こんにちは
ホリスティック獣医Saraです
さてさて、今回はちょっとワンちゃんのしつけに関係した内容電気ショックカラー(首輪)について解説したいと思います
まずワンちゃんのしつけについてご相談を受けることもあるのですが、私は獣医師であってドッグトレーナーではないため、本格的なご相談というのはお受けしておらず、しつけに関してはドッグトレーナーさんのところにご相談いただくようお勧めしています
たとえば、子育てで悩んでいる方がいるとします。
夜泣きがひどい、言うことを聞いてくれない、反抗期の接し方がわからない等・・
そんなお悩みがあったとき、どこに相談しますか
少なくとも精神的な異常や病気が原因でなければ、お医者さんに相談しようと考える人は少ないかと思います。
でも同じような状況が動物に起こった場合、変わります
ドッグトレーナーさんよりも獣医さんに相談しようとする方がとても多いのです
でも実は、獣医師の資格を得るのにドッグトレーニングは必須項目ではありません
私が国家試験を受けたとき、ドッグトレーニングのドの字も試験問題には出てきませんでした
それもそのはず、獣医師は動物の健康や病気に関する専門家であって、しつけやトレーニングが専門ではないからです。
そのためワンちゃんのしつけやトレーニングに関する知識というのは、個人的にたくさん勉強している人でないかぎり、ドッグトレーナーさんほど獣医師は身につけていません。
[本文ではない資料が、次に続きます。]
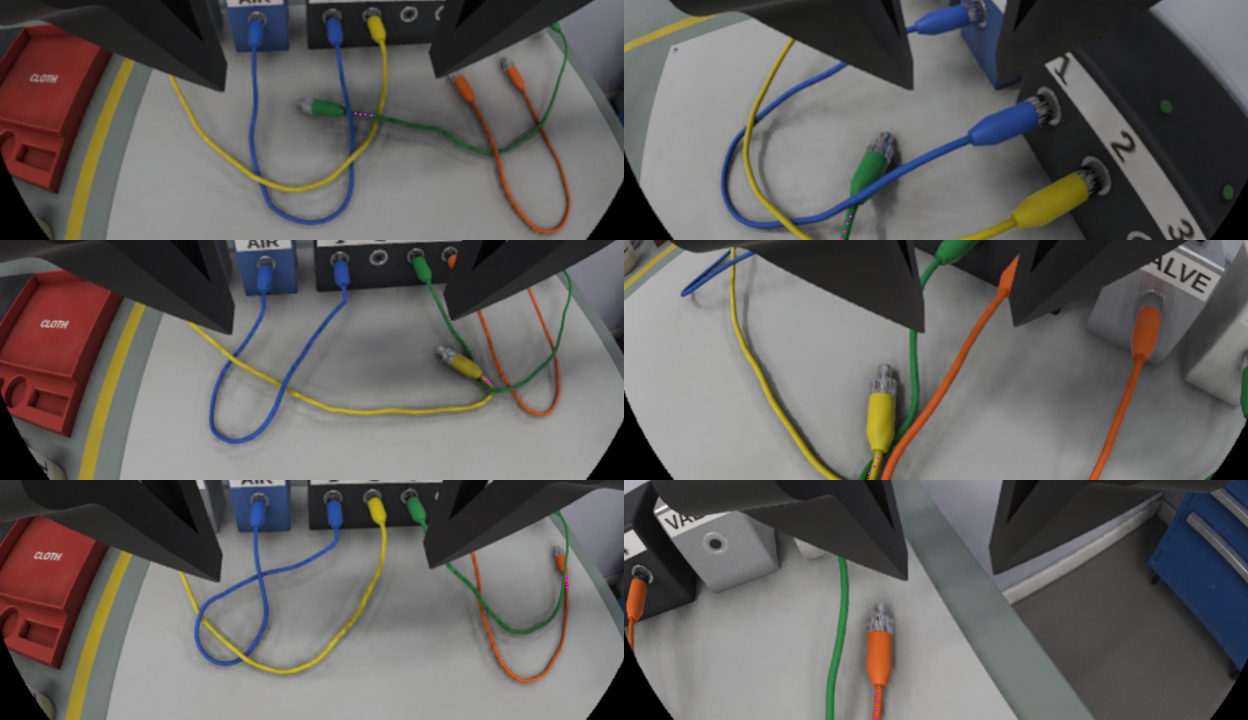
病気が原因でなさそうであれば、まずはドッグトレーナーさんに相談することをお勧めします
ただし、ドッグトレーナーさんもどこで学んできたかによって、考え方が様々です。
例えば、体罰も状況によっては必要と考えるドッグトレーナーさんもいます。
さまざまなので、どれが正しいのか分からなくなってくるというお話も伺います
そのためイギリスの主要な団体で認められている方法、認められていない方法がありますので、今回はその1つをご紹介します
犬のしつけのことでお困りの方は、少しでも参考にしていたければ幸いです
今回は、電気ショックカラーについて
電気ショックカラーってなに?と思われた方は、こちらを参考にしてみてください。
リモコンのボタンを押すと電流が流れるタイプのワンちゃんにつける首輪です。
使い方は以下のとおりです。
まず最初に電気ショックカラーを首につけます。
お散歩中に他のワンちゃんを見つけたときや来客時に吠えすぎてしまうのをやめさせたい場合に、吠えたタイミングでリモコンのボタンを押すと電流が走ります。
その電流が首のところに流れます。
その刺激のレベルは飼い主さんの方で段階的に調整ができます。
数値化されていて、数値を上げると刺激のレベルも上がります。
実際に首に当てて試してみた人の話を聞くと、最初はあまり痛くないのですが、レベルを上げていくと結構痛いそうです・・・(皆さんは真似しないでください)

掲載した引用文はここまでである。